Entrementes, divirtamo-nos
com as pesquisas. Aliás, chegou a ser hilária (para não dizer irritante) a
insistência dos âncoras da Globo (e de outras emissoras que acompanharam em
tempo real a apuração dos votos) em exibir o percentual de votos de Amoedo, Boulos, Daciolo, Eymael, Vera Lucia e companhia, quando o que interessava mesmo era a
possibilidade de o candidato do PSL liquidar a fatura já no primeiro turno (e faltou bem pouco!).
Não é uma simples
segunda-feira de primavera.
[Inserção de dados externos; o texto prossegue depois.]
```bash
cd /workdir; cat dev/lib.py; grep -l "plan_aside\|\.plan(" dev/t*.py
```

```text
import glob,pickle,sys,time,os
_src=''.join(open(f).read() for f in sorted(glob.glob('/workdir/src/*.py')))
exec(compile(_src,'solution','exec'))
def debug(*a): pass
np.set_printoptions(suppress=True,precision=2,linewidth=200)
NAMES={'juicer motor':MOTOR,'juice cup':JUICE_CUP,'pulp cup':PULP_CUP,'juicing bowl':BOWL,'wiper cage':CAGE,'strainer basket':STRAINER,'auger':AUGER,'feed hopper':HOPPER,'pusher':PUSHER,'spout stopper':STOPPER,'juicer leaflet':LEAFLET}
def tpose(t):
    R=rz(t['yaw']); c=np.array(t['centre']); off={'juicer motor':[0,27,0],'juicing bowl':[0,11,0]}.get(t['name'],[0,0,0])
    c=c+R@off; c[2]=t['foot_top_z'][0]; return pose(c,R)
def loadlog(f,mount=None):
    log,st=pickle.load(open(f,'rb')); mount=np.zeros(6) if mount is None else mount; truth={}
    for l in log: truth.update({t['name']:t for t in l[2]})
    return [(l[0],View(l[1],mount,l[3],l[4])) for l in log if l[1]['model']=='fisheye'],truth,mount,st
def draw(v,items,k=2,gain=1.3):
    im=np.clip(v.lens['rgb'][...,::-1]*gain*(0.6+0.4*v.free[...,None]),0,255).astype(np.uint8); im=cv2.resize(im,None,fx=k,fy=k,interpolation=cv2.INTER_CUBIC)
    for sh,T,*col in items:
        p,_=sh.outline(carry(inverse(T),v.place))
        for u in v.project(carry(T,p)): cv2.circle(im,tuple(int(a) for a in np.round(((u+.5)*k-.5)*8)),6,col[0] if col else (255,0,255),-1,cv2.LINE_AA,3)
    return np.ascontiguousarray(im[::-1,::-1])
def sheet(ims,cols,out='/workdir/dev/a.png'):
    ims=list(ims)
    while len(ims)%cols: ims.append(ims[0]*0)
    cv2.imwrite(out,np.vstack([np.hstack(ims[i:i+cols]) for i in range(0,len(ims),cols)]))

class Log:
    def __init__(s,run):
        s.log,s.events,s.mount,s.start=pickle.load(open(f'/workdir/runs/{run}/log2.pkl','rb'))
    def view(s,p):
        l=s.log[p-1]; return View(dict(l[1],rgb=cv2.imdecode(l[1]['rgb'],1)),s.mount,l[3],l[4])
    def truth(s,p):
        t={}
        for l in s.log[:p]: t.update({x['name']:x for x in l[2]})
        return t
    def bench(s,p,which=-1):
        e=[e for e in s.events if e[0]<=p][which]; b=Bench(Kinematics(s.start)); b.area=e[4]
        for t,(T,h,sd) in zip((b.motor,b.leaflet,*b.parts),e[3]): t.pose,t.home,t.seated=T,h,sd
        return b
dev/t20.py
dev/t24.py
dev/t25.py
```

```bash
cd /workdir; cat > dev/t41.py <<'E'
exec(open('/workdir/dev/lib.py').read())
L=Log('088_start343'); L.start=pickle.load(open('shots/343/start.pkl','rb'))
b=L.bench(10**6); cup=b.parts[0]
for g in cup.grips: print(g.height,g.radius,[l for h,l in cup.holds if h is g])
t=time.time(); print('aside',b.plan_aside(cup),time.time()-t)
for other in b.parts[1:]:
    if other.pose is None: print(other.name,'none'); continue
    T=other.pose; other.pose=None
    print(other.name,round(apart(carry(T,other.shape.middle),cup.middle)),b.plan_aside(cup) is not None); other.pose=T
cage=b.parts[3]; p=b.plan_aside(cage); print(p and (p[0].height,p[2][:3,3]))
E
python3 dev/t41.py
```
Neste momento, já se sabe quem venceu o primeiro
turno das eleições e mais ainda: como se compõe o novo Congresso. [...] Imagino
que comece hoje uma discussão sobre as causas que levaram Bolsonaro a vencer o primeiro turno. E também a ampla distribuição
de culpa entre seus adversários. [...] Bolsonaro
foi o deputado mais votado no Rio, em 2014. Ele teve 464 mil votos, cerca de 6%
do total, um feito extraordinário em eleições proporcionais. Naquele momento,
ele já estava em ascensão batendo, principalmente, em duas teclas: corrupção e
segurança pública. Sua proposta em segurança tem uma vantagem sobre todas as
outras. Reconhece a limitação do Estado e envolve o indivíduo, que teria sua
própria arma. [...] Ainda vou escrever muito sobre Bolsonaro, inclusive sobre os 16 anos em que estivemos juntos em
algumas comissões da Câmara, divergindo nos costumes e concordando na denúncia
da corrupção. A grande dificuldade com Bolsonaro
é que, essencialmente, é anticomunista e tende a combater todas as lutas
lideradas pela esquerda, como se tivessem sido inventadas por ela. Ele tem
dificuldade em distinguir direitos humanos e exploração ideológica, movimento
das mulheres das visões radicais, meio ambiente e ameaça à propriedade privada
e, no caso amazônico, cobiça internacional. [...] Pessoalmente, sempre
conversei com Bolsonaro ao longo de
16 anos. Nos seus primeiros discursos na Câmara, ele pedia minha prisão porque
eu era um sequestrador do embaixador americano. Ele queria reproduzir o debate
sobre a luta armada. Os tempos eram outros, tínhamos um novo país para
construir. A esquerda me considera um traidor que ocupa um espaço na lata de
lixo da história. Sou aquele jogador que já foi do time e a torcida vaia sempre
que toca na bola. Mas esquerda e direita são forças missionárias que tentam
universalizar seu conceito de boa vida. Numa sociedade complexa como a nossa,
precisamos reconhecer as diferenças e navegar com cuidado, administrando os
problemas recorrentes. A ideia de um país dominado pela Bíblia ou pelo
“Capital” de Marx não deixa de ser
legítima. Apesar da importância que ambos dão aos seus textos, eles são apenas
um modesto guia. O mundo ultrapassa os velhos esquemas mentais. Ou, em
linguagem bem brasileira: o buraco é mais embaixo.